Single by Boston

from the album Don't Look Back
- B-side: "Used to Bad News"
- Released: March 1979
- Recorded: 1977–1978
- Genre: Hard rock
- Length: 4:30
- Label: Epic
- Songwriter: Tom Scholz
- Producer: Tom Scholz

Boston singles chronology
| "A Man I'll Never Be" (1978) | "Feelin' Satisfied" (1979) | "Amanda" (1986) |

Audio
- "Feelin' Satisfied" on YouTube

= Feelin' Satisfied =

1979 single by Boston

"Feelin' Satisfied" is a song by American rock band Boston, released on their 1978 studio album Don't Look Back. The song was written by Tom Scholz and released as a single in 1979. The single peaked at number 46 on the US Billboard Hot 100. It reached number 84 in Canada.
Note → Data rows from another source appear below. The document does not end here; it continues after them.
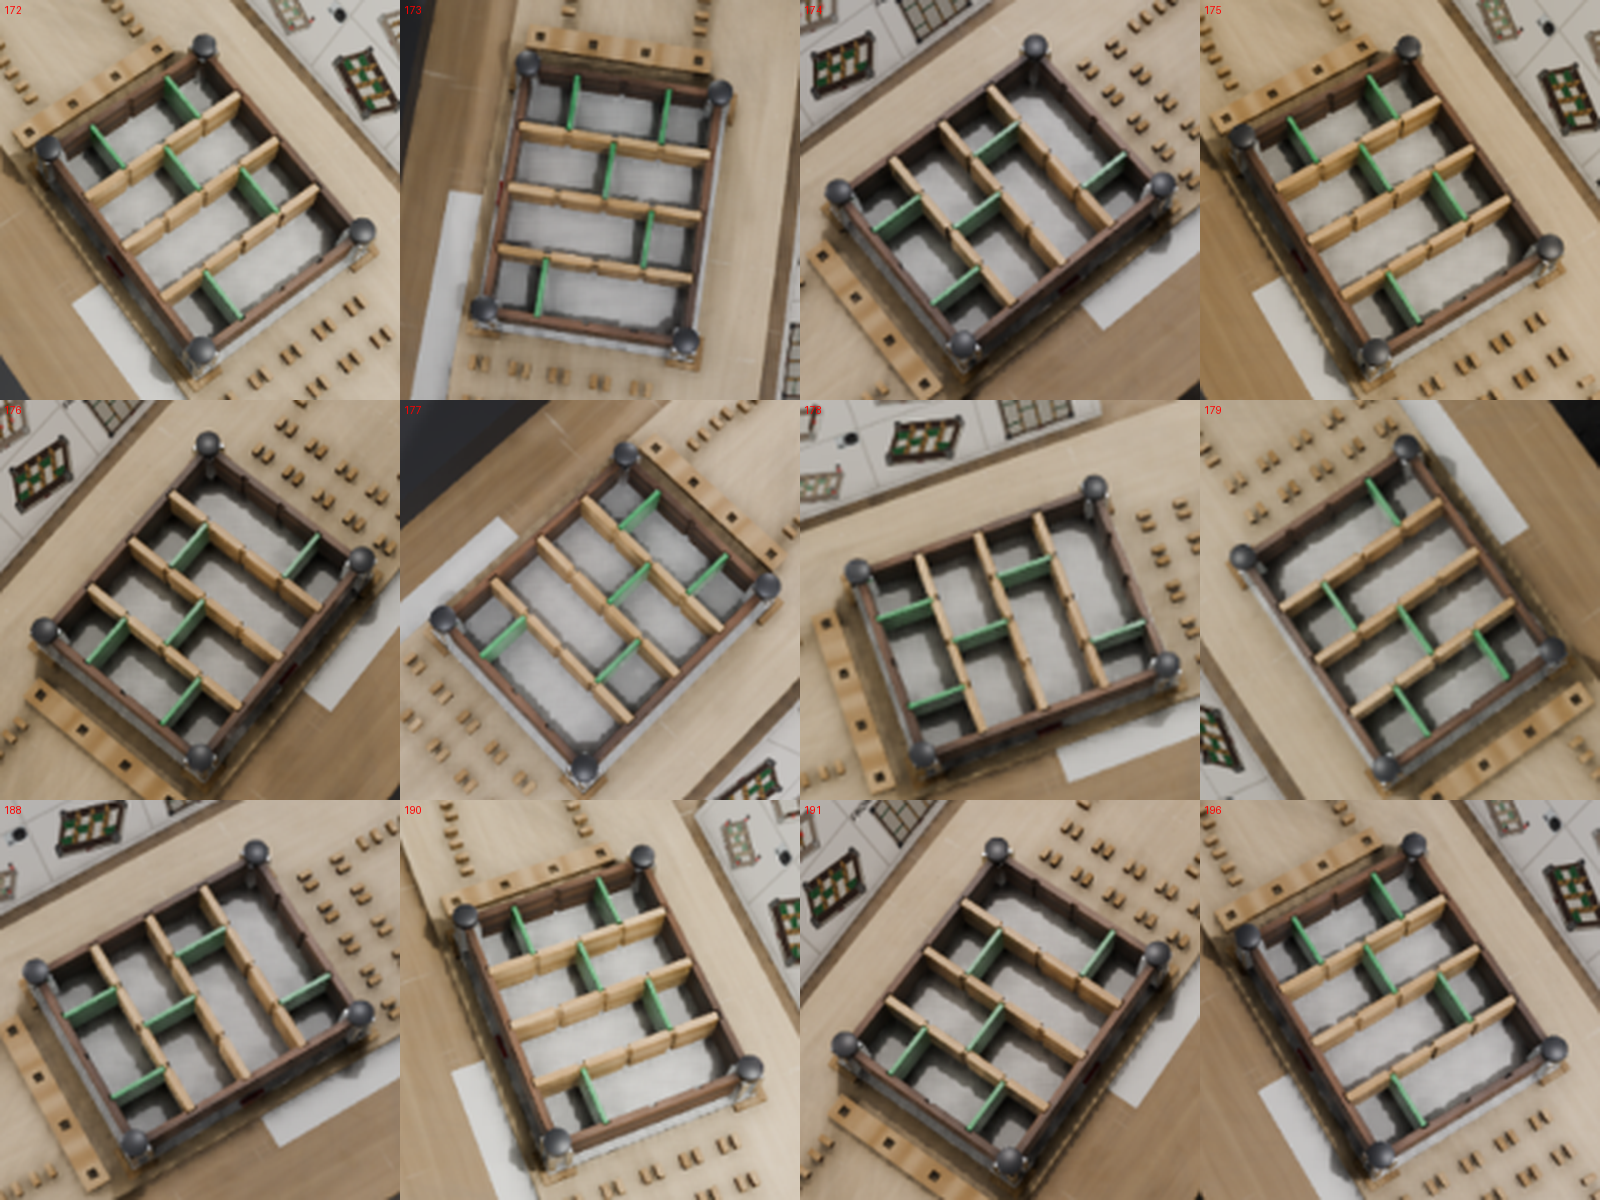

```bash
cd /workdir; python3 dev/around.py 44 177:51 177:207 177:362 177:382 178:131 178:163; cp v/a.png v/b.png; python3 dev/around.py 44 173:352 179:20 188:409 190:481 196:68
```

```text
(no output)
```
It was the band's last release for 7 years, until Third Stage in 1986.

==Critical reception==
Paul Grein of Billboard described the song as "an affectionate tribute to the power of music." The same magazine later described the song as an "upbeat track which is totally rock 'n' roll," praising the "clear singing" and "fresh sounds." Cash Box said it has "those Boston characteristics that has made the group a platinum act: tight-skin percussion, majestic guitar lines and do-the-job soaring vocals." Cash Box also called it a "fine track." Record World called it "one of [Don't Look Backs] most powerful rockers" and praised the guitar playing, Brad Delp's lead vocal and the "multi -track vocal hook."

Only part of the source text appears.